You say you attempted a snap restore, is the snap you're restoring from a standard scheduled volume snapshot?

What command did you use to restore?

BenjaminCoetzer
4,407 Views

Should anyone ever stumble upon this article in a frantic panic trying to get their filer to respond to nfs/cifs/iscsi requests with a running single file snap-restore process in progress (this, by the way, is what VSC uses for VM restores by default on NFS - blows my mind) - you can cancel the single file snap-restore process by deleting the destination file/directory you are restoring to - if you are doing an inline restore, delete the folder/file you are trying to restore and manually copy out that deleted file/folder from your ".snapshots" folder

silus
3,951 Views

We had this same issue.

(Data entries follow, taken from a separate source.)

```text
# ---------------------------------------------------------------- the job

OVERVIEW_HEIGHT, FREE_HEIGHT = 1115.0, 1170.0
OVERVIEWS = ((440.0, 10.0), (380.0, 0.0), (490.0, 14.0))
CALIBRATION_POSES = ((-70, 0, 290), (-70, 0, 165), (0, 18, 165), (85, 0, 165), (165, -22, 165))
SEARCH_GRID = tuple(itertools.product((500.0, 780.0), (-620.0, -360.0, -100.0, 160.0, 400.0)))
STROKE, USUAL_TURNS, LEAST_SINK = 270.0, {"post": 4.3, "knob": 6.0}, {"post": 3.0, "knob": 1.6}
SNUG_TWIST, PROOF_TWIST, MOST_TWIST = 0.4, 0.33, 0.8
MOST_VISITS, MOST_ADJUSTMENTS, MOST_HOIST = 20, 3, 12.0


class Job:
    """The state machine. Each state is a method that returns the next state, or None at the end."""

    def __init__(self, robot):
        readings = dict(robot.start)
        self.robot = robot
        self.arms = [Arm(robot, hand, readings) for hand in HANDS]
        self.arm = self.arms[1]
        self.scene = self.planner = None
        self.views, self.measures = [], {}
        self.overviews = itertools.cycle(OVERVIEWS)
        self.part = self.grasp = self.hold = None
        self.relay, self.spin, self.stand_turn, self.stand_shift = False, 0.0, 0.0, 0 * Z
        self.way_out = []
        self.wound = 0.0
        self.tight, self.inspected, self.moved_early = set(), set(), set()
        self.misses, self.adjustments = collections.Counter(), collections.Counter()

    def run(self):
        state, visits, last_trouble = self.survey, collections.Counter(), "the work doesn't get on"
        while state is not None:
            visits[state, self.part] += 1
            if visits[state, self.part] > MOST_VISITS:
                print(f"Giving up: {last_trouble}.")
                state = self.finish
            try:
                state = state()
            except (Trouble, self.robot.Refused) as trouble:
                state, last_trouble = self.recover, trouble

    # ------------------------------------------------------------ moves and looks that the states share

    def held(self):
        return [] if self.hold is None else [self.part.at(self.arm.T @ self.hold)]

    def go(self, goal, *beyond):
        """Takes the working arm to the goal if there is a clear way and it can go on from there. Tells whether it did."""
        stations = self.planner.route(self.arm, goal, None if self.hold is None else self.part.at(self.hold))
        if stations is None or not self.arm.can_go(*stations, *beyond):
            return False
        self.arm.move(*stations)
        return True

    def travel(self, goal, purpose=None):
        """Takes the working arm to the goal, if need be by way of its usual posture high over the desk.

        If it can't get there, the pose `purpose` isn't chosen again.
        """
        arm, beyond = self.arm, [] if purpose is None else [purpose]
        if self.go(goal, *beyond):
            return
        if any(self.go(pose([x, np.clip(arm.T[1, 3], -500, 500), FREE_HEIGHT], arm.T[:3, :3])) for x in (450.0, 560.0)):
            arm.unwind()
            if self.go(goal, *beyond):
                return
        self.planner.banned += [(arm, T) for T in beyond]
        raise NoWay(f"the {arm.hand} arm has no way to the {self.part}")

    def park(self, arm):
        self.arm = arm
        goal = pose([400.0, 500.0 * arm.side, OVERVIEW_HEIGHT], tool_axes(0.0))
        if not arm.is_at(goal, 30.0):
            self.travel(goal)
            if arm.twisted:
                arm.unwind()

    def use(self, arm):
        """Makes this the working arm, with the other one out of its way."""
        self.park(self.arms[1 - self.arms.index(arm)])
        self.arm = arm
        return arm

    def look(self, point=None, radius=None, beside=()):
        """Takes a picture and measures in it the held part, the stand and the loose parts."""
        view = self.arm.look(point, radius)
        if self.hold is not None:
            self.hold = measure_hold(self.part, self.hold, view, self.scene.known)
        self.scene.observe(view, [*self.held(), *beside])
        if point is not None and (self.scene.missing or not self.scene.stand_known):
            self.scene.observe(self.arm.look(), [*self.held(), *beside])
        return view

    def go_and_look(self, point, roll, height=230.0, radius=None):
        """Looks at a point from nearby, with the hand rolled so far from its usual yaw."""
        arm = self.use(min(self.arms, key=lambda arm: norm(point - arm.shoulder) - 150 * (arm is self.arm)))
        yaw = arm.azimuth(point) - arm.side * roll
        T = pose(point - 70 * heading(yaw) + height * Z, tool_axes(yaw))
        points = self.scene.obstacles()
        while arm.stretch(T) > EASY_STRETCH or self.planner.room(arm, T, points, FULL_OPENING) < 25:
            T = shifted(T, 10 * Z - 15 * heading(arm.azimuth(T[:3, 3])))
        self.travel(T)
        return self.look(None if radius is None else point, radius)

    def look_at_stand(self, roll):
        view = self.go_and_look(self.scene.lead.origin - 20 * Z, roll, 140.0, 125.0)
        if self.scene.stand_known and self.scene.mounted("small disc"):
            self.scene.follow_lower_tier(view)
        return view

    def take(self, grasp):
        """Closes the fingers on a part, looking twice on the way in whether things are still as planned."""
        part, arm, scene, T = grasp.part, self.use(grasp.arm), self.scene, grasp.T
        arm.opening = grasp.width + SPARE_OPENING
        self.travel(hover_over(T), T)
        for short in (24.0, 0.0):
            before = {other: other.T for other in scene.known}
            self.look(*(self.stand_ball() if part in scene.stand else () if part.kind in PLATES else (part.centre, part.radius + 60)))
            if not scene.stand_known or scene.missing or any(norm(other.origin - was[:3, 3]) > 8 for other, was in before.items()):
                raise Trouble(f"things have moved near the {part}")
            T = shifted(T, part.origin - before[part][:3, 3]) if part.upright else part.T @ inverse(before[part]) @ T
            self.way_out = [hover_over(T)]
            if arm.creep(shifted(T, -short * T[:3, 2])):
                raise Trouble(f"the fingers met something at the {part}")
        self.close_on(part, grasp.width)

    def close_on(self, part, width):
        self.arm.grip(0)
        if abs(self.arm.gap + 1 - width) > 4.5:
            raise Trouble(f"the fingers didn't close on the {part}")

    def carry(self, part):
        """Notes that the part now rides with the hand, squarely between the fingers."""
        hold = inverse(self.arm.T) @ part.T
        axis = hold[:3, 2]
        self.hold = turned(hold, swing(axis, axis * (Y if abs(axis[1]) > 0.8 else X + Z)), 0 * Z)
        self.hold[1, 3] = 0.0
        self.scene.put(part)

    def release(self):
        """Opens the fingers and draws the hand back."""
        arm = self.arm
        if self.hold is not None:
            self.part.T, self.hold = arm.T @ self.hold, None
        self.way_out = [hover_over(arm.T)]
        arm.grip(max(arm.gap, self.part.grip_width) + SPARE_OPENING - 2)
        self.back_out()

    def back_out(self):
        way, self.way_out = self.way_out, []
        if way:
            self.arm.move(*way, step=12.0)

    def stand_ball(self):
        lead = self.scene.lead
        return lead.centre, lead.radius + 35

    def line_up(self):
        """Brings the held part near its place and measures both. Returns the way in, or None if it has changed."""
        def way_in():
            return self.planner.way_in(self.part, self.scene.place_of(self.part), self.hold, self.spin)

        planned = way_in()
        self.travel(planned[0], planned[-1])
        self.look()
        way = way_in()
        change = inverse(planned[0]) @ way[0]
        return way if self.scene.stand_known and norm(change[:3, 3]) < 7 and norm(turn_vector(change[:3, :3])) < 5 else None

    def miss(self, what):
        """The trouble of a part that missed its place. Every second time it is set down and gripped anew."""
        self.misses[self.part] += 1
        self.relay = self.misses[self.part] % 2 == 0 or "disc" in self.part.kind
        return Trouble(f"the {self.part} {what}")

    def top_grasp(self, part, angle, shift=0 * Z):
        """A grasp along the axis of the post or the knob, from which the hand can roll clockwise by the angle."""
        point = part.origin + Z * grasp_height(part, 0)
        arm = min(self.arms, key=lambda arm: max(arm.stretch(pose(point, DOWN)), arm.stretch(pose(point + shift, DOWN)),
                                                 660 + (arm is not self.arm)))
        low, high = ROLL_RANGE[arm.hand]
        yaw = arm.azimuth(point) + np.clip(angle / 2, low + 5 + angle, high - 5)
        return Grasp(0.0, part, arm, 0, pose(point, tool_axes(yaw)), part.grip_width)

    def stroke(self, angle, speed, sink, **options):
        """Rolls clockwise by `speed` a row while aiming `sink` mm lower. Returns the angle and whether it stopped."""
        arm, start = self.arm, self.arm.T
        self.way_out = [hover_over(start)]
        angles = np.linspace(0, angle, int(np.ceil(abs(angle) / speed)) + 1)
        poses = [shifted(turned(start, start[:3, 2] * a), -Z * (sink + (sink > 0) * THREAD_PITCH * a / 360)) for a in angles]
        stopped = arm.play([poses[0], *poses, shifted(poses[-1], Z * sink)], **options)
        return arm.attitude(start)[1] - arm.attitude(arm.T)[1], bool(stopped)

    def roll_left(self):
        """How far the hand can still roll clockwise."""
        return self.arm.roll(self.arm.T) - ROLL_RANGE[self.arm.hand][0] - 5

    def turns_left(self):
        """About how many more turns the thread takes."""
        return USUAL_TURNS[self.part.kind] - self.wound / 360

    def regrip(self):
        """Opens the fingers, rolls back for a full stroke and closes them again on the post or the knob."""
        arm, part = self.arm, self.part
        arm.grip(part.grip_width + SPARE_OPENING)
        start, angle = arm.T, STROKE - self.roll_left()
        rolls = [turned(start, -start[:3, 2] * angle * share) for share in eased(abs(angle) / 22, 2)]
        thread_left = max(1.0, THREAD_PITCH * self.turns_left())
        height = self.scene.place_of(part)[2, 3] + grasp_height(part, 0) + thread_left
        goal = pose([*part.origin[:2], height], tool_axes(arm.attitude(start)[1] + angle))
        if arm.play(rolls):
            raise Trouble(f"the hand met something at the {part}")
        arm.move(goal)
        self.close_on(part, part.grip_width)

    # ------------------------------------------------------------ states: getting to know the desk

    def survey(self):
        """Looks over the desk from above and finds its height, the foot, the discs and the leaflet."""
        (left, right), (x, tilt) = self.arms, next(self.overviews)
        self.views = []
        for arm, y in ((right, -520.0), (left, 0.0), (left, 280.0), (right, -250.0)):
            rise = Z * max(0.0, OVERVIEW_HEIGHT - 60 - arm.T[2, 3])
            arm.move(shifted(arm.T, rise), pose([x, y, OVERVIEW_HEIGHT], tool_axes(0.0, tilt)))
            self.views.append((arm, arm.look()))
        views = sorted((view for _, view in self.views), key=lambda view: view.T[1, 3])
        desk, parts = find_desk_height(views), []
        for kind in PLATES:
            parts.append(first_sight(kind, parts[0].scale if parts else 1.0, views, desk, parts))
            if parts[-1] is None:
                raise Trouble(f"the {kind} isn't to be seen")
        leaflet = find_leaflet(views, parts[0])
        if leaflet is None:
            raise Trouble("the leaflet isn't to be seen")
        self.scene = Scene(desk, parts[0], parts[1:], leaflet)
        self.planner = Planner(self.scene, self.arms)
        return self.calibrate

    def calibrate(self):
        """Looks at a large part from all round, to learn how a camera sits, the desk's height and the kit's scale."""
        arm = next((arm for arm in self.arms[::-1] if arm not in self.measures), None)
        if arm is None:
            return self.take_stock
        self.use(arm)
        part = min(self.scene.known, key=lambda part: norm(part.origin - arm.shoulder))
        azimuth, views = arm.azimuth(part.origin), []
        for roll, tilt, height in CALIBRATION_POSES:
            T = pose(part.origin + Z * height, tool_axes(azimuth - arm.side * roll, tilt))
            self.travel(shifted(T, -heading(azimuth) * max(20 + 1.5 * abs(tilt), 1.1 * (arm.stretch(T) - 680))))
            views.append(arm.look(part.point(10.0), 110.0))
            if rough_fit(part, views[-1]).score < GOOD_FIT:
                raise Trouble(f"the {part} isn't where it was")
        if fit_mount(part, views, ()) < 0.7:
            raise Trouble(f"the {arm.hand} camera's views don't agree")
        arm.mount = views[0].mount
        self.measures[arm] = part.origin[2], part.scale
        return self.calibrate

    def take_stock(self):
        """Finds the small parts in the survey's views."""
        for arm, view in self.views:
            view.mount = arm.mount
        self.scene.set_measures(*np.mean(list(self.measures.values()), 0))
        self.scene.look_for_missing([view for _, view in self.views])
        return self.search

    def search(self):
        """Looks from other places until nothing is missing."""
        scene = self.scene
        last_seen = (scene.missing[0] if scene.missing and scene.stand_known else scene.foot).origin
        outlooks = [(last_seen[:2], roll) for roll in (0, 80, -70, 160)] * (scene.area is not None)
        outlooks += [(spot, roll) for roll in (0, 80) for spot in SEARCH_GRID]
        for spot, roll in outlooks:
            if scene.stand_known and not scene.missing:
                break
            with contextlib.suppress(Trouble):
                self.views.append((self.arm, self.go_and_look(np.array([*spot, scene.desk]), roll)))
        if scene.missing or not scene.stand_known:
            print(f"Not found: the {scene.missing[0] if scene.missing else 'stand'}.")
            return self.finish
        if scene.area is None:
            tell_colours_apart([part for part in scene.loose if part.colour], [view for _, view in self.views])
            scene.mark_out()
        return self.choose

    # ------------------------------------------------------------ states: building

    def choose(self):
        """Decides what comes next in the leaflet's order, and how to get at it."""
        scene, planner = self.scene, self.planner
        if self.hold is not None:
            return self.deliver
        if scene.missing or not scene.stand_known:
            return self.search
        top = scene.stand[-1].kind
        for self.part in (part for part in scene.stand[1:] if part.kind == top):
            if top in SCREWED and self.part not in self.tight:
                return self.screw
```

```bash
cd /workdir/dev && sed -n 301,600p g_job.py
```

Kicked off a VM restore using VSC, and the filer ground to a halt, vms datastores went off line, as did iscsi etc and as such most major applications offline. 

 

Unfortunately we didn't find this whilst it was happening to know to delete the destination folder and whilst faffing around trying to find a way to recover essentially ended up waiting it out for 4.5 hours outage.

 

It turns out this KB covers this behaviour: https://kb.netapp.com/support/index?page=content&id=2023372&locale=us

 

The upshot is, NetApp provide this full vm recovery option in their tool but in short, don't use it. Do it the long way and mount a snapshot and drag the vm out manually.  There's no 'fix' aside from going to cluster mode or use a better backup and recovery product.